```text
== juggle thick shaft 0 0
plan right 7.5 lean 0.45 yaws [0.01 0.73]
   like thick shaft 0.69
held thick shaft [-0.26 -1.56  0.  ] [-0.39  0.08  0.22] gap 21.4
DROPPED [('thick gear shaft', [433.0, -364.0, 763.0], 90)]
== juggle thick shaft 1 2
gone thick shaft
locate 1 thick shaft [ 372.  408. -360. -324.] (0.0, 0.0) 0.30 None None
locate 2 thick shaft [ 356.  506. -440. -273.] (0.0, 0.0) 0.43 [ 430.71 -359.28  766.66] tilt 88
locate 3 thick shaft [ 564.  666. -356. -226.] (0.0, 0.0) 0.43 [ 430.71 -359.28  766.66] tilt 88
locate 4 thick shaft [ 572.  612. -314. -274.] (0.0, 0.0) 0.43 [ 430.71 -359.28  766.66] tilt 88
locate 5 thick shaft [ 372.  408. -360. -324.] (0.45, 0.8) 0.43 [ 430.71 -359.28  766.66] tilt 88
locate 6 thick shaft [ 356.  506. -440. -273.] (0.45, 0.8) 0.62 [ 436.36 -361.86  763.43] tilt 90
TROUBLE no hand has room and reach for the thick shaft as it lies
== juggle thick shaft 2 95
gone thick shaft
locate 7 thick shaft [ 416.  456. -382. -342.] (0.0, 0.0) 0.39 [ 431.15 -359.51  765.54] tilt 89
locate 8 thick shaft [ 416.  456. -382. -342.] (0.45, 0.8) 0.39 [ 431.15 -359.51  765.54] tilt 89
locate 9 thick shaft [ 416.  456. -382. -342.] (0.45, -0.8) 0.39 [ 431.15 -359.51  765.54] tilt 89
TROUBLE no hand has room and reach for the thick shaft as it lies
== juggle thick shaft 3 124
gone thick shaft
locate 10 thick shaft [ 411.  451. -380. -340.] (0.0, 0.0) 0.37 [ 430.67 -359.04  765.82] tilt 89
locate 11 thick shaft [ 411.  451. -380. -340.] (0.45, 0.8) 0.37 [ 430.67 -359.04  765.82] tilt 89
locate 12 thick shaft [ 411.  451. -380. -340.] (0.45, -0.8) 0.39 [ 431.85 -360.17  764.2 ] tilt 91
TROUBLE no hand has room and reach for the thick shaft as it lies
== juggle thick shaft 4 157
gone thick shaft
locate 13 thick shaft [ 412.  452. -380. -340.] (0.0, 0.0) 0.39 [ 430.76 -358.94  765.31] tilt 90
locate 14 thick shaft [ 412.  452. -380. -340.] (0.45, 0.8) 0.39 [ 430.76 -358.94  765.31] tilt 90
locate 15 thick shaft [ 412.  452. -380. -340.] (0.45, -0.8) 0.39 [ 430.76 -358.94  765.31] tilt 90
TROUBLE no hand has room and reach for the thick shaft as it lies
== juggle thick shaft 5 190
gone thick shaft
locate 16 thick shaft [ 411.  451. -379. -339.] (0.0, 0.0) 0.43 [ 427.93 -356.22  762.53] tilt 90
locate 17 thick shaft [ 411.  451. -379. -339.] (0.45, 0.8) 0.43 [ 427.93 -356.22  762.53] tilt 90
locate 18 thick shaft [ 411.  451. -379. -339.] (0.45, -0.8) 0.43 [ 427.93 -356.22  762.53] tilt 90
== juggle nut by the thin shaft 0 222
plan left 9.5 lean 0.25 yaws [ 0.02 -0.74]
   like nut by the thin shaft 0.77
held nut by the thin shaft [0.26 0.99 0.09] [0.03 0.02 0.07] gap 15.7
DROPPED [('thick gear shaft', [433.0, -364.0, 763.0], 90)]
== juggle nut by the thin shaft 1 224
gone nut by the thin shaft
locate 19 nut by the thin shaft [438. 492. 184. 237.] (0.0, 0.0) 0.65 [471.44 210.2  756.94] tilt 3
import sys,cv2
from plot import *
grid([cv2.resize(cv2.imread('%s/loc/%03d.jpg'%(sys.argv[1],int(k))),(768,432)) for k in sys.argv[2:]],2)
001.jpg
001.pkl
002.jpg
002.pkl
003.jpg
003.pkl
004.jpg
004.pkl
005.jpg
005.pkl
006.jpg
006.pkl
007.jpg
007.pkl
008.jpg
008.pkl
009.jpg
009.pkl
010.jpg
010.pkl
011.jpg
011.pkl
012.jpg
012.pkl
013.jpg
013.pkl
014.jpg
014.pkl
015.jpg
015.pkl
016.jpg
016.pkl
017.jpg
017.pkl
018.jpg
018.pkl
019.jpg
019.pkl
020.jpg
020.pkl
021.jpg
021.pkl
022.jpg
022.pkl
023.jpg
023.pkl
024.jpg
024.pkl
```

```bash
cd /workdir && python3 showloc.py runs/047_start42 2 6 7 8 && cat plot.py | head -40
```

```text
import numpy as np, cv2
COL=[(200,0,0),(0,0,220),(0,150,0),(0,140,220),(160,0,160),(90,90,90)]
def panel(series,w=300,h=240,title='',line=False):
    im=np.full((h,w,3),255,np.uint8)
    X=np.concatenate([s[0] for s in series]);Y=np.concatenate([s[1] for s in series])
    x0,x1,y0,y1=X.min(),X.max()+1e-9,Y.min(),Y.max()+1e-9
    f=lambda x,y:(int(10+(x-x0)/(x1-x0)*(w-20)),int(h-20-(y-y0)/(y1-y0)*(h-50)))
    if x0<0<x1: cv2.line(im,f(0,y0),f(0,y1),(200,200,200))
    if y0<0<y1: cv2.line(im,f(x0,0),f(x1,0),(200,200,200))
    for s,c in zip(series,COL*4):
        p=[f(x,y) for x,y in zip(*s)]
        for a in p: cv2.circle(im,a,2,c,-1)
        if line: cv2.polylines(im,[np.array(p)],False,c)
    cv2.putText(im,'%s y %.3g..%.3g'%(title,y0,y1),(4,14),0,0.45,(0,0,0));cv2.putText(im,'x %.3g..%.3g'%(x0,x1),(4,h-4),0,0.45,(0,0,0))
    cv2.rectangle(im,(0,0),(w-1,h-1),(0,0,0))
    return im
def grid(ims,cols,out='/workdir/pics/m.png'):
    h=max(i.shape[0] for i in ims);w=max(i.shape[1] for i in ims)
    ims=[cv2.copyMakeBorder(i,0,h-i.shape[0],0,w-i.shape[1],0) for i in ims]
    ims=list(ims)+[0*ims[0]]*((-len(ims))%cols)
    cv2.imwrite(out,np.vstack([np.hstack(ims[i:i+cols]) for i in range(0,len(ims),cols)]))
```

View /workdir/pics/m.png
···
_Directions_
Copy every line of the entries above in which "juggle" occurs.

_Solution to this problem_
== juggle thick shaft 0 0
== juggle thick shaft 1 2
== juggle thick shaft 2 95
== juggle thick shaft 3 124
== juggle thick shaft 4 157
== juggle thick shaft 5 190
== juggle nut by the thin shaft 0 222
== juggle nut by the thin shaft 1 224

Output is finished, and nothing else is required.